Monday, 24th July 2017

EARTH WIRE -- Sea weed potential source of energy: IPB professor

28th April 2017 | 6.534 Views
EARTH WIRE -- Sea weed potential source of energy: IPB professor
Farmers bring seaweed crops by boat when seaweed will be dried in Pantai Pajukuang Sub District, Bantaeng Regency, South Sulawesi, on Monday (March 6, 2017). (ANTARA/Abriawan Abhe)
Bogor (ANTARA News) - A professor of fishery and marine science at the Bogor Institute of Agriculture (IPB) has said seaweed is a potential source of bio-energy beside foodstuff.

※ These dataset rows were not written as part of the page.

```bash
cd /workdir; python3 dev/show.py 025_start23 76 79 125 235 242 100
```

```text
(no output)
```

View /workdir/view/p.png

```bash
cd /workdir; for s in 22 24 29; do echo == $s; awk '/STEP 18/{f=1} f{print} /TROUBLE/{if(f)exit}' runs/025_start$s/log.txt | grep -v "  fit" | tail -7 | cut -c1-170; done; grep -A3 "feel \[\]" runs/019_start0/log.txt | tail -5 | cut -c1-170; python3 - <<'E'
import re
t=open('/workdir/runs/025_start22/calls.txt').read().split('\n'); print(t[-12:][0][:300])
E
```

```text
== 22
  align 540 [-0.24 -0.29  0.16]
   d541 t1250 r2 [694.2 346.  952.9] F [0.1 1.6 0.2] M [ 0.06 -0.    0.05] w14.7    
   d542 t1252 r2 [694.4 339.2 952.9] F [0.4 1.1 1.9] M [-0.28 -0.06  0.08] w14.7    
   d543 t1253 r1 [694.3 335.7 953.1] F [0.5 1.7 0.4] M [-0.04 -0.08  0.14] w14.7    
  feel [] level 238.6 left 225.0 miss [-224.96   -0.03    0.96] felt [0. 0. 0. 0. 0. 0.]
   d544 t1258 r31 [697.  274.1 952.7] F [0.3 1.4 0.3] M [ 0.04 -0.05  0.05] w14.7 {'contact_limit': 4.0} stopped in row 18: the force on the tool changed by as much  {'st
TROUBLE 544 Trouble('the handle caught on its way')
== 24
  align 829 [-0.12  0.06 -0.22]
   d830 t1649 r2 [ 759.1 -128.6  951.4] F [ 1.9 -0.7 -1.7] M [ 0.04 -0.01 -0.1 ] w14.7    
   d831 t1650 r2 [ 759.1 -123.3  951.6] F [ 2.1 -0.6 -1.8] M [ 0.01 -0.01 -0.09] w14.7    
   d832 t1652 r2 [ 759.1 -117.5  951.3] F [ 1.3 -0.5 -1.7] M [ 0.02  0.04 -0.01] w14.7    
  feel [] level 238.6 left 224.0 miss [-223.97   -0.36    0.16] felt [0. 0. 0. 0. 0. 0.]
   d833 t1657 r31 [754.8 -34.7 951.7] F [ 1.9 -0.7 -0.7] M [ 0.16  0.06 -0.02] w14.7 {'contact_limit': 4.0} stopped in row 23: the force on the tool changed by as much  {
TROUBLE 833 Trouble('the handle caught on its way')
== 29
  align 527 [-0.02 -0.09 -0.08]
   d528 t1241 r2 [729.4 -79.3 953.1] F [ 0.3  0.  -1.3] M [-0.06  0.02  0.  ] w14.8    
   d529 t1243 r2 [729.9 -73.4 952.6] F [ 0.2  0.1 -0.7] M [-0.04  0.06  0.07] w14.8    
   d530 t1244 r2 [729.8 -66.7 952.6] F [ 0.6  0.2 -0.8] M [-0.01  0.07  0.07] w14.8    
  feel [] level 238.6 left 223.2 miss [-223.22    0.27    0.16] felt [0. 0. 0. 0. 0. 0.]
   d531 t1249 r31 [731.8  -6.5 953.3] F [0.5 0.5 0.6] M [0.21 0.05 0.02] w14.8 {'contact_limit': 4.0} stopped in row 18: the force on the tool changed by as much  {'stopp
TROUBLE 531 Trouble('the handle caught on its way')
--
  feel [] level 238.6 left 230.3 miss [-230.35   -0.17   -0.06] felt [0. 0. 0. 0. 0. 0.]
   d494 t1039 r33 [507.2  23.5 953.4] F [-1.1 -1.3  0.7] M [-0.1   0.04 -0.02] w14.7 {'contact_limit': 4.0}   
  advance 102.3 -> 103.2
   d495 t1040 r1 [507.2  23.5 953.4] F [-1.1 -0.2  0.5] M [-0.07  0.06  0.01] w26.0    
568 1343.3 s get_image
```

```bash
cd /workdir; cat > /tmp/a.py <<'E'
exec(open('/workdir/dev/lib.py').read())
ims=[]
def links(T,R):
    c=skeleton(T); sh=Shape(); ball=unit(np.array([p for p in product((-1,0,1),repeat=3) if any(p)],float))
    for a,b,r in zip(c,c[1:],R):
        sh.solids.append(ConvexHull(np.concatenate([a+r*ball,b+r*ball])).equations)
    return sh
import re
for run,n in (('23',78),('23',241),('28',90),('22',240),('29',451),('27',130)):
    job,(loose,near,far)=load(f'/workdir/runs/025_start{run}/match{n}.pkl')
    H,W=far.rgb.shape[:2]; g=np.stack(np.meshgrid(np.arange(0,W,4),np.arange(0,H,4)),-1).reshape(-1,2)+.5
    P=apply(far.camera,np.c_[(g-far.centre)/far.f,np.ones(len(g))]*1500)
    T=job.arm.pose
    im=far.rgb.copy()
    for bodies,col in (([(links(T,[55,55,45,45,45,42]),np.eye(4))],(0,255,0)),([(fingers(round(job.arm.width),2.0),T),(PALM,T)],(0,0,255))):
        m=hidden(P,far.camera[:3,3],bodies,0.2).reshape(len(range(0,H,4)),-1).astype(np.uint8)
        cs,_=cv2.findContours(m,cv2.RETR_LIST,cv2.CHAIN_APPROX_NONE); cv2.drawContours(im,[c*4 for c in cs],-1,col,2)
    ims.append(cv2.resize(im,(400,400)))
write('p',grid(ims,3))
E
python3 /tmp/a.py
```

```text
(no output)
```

Prof Joko Santoso said here on Friday seaweed is easily available in Indonesia and has high carbohydrate, adding it has no lignin content that it is easily degraded.

Indonesia is among the worlds largest producers of seaweed used. The country has exported most of its production of seaweed to be processed abroad as food products.

Seaweed waste from food processing factories and non edible type of seaweed could be utilized as bio-fuel, the professor said, adding seaweed as a source of bio-energy is his a new discovery in the energy sector.

He said the new discovery could be used amid growing competition in the market of bio-energy source. Indonesia has wide sea to grow seaweed, therefore, it has no problem with shrinking farm lands.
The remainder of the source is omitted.